Nunca o cometa de Halley appareceu com o grande brilho com o qual têm apparecido muitos outros, especialmente o do cometa, que já citei, de 1843, tão brilhante que foi visto pela primeira vez em pleno dia!

Se em 1456 o cometa de Halley aterrou um grande numero dos habitantes da Europa, não foi tal terror devido à sua grandesa, mas á crença então arreigada, mesmo nas mais elevadas classes, de que taes astros eram signaes certos de grandes desgraças, e em 1456 os Turcos capitaneados por Mahomet II, já senhores de Constantinopla, ameaçavam invadir os paizes christãos, estando então a cercar Belgrado.
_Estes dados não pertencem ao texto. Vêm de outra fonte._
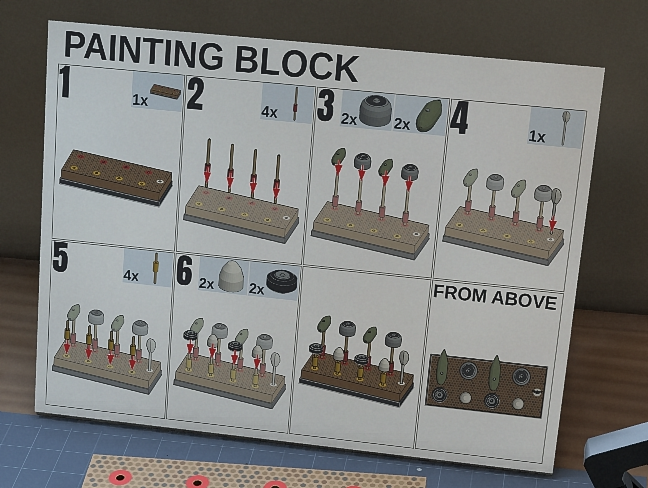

Nas suas duas ultimas apparições, em 1759 e 1835, passou este cometa quasi que despercebido, tão pouco brilhante foi; a não ser dos astronomos e dos comtempladores das bellesas do ceu.

Conclue


Referência bibliográfica

Francisco Afonso Chaves - "A previsão do tempo, e a dos tremores de terra. A passagem da cauda do cometa de Halley pella terra" in Diário dos Açores de 2 de Maio de 1910, nº. 5655, p. 1 (col. 1-4). Disponível em linha em http://bd-divulgacaocientificaemjornais.ciuhct.org/entrada.php?id=639.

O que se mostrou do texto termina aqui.